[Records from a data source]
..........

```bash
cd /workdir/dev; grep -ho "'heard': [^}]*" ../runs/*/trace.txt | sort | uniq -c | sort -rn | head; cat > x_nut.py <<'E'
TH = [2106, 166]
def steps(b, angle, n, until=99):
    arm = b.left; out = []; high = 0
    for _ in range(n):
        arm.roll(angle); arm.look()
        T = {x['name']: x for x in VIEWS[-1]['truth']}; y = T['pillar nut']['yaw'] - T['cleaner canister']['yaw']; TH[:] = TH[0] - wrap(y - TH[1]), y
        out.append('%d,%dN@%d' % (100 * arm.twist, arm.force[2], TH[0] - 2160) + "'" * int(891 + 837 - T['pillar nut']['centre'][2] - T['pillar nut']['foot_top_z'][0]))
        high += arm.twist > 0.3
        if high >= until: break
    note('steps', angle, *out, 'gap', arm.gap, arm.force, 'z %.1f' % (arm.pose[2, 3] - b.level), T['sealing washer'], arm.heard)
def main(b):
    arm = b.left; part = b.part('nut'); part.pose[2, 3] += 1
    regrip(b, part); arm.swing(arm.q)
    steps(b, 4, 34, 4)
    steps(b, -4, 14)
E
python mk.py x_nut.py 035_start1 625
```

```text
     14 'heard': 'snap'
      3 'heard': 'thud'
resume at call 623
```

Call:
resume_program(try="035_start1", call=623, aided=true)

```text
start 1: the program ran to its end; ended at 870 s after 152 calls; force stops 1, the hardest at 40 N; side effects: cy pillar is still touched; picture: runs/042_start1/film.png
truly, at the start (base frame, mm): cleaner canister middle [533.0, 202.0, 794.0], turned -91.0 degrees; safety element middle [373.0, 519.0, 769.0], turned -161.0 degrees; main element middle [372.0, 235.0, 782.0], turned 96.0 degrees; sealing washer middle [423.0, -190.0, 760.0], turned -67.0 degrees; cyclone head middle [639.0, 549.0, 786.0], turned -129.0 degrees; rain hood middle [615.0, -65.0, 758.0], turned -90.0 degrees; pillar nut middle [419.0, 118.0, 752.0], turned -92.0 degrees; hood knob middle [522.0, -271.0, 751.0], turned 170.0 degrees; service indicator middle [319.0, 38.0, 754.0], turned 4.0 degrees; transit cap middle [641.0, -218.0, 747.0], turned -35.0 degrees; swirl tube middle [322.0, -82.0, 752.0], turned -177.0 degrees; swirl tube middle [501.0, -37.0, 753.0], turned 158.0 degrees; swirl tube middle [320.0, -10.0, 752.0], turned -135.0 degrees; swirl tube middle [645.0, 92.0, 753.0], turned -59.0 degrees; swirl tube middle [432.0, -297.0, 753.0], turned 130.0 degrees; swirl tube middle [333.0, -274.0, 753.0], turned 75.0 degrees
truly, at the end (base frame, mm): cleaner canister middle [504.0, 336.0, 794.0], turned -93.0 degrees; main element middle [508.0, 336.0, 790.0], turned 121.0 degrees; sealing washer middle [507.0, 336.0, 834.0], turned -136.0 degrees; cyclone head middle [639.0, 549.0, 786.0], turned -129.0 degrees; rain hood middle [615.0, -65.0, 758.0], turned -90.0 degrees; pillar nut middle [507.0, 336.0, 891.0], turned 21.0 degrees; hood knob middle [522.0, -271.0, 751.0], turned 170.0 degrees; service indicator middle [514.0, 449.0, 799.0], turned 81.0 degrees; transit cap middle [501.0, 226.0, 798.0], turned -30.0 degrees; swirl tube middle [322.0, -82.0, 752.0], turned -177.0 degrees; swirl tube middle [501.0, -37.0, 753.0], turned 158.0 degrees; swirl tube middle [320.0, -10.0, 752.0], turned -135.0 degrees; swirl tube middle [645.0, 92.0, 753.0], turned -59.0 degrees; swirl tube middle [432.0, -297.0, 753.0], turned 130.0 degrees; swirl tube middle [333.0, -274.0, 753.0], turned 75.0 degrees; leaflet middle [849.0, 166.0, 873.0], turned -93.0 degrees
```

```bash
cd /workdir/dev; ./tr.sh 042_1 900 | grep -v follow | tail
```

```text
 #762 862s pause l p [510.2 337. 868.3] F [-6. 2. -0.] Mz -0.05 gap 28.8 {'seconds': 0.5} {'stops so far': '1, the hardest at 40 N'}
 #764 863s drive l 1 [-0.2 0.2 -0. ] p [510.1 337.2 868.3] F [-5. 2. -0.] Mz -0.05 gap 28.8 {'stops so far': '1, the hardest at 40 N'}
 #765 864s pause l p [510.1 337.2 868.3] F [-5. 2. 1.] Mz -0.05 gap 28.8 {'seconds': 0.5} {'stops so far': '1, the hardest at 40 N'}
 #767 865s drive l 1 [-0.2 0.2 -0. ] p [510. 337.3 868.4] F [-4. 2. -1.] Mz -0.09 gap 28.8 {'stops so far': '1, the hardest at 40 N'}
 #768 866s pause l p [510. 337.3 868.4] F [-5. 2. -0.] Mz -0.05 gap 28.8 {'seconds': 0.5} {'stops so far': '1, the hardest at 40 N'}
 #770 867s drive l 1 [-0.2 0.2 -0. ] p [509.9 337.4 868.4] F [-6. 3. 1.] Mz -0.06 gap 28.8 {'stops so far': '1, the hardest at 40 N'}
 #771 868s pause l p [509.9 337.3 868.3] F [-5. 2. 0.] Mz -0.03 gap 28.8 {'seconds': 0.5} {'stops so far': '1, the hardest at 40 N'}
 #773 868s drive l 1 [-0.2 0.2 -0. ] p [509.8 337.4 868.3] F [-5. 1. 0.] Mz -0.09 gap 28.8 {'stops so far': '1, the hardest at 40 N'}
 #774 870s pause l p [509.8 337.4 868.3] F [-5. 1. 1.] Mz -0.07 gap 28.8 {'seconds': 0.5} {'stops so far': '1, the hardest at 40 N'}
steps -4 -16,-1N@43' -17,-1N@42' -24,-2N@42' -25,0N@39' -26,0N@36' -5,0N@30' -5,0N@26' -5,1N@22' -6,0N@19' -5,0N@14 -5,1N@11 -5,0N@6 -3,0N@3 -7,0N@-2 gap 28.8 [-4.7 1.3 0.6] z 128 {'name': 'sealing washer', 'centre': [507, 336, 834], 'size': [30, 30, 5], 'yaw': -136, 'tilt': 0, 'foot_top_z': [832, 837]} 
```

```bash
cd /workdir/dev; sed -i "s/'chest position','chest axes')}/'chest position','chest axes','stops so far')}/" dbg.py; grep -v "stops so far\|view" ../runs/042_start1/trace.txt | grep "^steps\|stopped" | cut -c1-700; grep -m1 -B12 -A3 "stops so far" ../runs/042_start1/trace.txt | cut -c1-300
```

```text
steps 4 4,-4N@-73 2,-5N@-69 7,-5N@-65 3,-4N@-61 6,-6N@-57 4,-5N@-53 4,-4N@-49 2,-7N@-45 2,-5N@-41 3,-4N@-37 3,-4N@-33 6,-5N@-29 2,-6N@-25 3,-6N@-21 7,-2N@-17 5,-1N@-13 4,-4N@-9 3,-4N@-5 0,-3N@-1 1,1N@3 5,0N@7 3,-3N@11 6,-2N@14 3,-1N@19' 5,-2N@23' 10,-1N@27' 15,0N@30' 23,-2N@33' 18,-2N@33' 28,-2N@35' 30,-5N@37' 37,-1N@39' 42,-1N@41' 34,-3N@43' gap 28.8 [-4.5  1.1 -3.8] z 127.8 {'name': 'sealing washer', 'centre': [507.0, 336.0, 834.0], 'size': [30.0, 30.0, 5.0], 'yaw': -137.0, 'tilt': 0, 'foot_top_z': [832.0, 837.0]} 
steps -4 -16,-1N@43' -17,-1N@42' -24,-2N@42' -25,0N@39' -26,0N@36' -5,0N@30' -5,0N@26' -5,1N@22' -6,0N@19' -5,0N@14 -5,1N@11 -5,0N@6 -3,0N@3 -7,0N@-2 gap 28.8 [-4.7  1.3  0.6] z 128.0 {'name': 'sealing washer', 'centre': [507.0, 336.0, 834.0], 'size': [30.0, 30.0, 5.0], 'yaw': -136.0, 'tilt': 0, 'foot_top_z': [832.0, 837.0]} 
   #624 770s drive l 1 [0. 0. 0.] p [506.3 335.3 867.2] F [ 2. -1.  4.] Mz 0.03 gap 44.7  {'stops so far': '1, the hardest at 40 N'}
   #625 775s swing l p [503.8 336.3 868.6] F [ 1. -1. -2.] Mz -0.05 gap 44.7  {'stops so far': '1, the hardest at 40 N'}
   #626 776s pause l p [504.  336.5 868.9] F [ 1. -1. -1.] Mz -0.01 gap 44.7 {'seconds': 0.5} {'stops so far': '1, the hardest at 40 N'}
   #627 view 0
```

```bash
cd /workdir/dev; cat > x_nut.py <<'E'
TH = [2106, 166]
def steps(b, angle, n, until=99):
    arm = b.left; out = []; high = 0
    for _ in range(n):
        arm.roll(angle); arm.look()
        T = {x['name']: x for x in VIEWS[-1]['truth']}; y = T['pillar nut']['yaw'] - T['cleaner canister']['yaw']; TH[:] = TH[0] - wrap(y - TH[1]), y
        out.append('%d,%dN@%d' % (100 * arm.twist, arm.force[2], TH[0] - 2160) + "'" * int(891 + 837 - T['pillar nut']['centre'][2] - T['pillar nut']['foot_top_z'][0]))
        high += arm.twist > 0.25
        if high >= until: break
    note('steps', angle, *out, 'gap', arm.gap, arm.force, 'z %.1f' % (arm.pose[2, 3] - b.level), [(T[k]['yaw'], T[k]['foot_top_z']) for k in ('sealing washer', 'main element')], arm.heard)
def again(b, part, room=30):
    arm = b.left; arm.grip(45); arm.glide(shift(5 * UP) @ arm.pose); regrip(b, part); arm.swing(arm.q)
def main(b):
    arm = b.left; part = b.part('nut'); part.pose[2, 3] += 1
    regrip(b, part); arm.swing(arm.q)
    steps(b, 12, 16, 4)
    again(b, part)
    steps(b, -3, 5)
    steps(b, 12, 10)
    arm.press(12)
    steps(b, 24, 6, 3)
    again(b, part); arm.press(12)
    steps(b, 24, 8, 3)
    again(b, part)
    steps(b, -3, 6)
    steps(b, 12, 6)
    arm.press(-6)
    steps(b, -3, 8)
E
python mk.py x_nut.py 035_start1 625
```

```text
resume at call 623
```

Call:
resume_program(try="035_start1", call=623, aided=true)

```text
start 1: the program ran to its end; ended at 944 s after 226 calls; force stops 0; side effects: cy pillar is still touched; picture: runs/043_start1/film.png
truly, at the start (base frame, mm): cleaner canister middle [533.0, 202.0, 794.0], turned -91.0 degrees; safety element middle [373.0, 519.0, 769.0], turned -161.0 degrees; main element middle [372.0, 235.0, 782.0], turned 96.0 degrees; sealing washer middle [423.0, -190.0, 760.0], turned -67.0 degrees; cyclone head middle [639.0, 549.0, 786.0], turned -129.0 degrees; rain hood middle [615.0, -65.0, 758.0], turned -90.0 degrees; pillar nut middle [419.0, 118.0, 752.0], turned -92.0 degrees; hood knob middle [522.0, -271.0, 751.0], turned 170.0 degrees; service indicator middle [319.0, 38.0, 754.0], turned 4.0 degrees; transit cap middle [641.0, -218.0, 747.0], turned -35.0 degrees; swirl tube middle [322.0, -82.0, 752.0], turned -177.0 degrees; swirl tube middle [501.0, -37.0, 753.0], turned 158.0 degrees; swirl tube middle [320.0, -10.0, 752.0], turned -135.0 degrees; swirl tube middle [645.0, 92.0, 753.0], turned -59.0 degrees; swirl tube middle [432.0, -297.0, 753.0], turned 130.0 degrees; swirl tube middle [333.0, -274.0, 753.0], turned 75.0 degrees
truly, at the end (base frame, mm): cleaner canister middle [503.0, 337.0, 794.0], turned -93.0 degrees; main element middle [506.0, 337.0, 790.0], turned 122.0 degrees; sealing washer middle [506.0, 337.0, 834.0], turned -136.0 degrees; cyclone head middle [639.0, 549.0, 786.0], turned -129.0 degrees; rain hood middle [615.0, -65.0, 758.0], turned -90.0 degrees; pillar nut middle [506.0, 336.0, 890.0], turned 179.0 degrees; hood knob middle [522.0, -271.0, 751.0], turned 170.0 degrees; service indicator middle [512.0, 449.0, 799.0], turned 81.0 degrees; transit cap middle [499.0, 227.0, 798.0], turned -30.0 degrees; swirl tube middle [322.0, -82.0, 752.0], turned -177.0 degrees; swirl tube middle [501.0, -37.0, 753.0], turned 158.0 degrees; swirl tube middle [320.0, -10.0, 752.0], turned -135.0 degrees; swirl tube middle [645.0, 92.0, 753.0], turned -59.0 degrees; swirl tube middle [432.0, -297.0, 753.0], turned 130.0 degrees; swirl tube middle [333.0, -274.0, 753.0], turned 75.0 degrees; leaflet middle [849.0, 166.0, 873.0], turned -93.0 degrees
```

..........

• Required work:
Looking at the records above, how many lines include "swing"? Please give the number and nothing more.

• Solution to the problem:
4